Mientras,  en un momento, X. González se jactaba de haber tramitado un aluvión de amparos contra las políticas sexenales; Slim y compañía iban a comer a Palacio Nacional, y hasta compraban cachitos para el avión presidencial, quizás más por pragmatismo que por cuestiones ideológicas. 

En suma, creo que, aunque López Obrador ha avivado el conflicto y ha sido el caudal sobre el cual ha transitado su sexenio, se ha ocupado de ser el refferee y de hilar fino para que sea su narrativa la que prevalezca. 
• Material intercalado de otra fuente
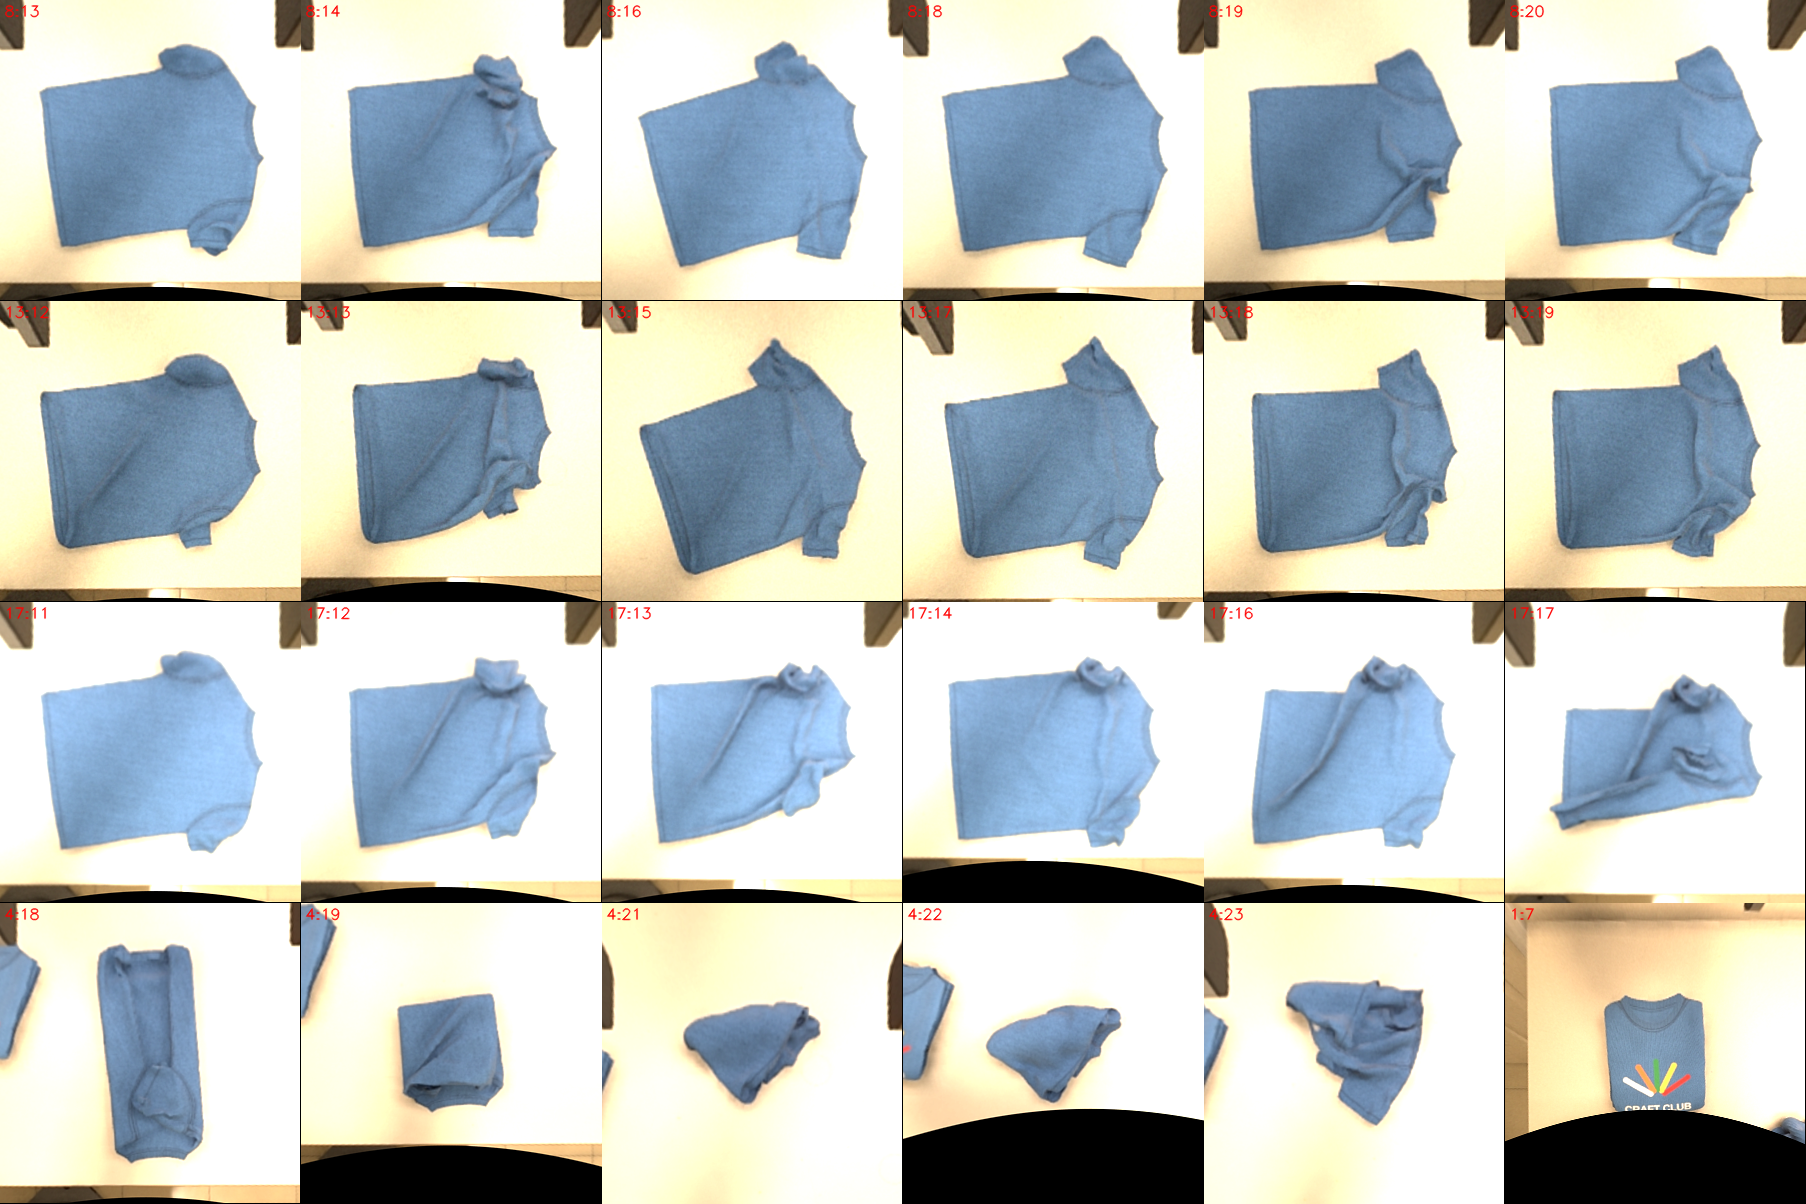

Hasta ahora le ha funcionado, pues, habiendo transitado poco más de la mitad de su gestión, aún tiene un importante apoyo popular, no obstante los claroscuros presentados en diversas áreas. 

Aun así, los primeros meses del 2022 parecen haberle demostrado que el conflicto puede surgir fuera (“La Casa Gris”, dixit) y él no siempre podrá ser el árbitro que controla el quehacer sexenal. 

Empero, considero que aún es pronto para diagnosticar finales: si algo ha demostrado López Obrador es que sabe remontar la adversidad. 

Cuando creó MORENA, en 2013, había quien dudaba de él y sorprendió dándole el sorpasso a toda la partidocracia nacional en 2018. 

Lo que siga está por verse. Hay un universo de posibilidades.

Hernán Ochoa Tovar

Maestro en Historia, analista político.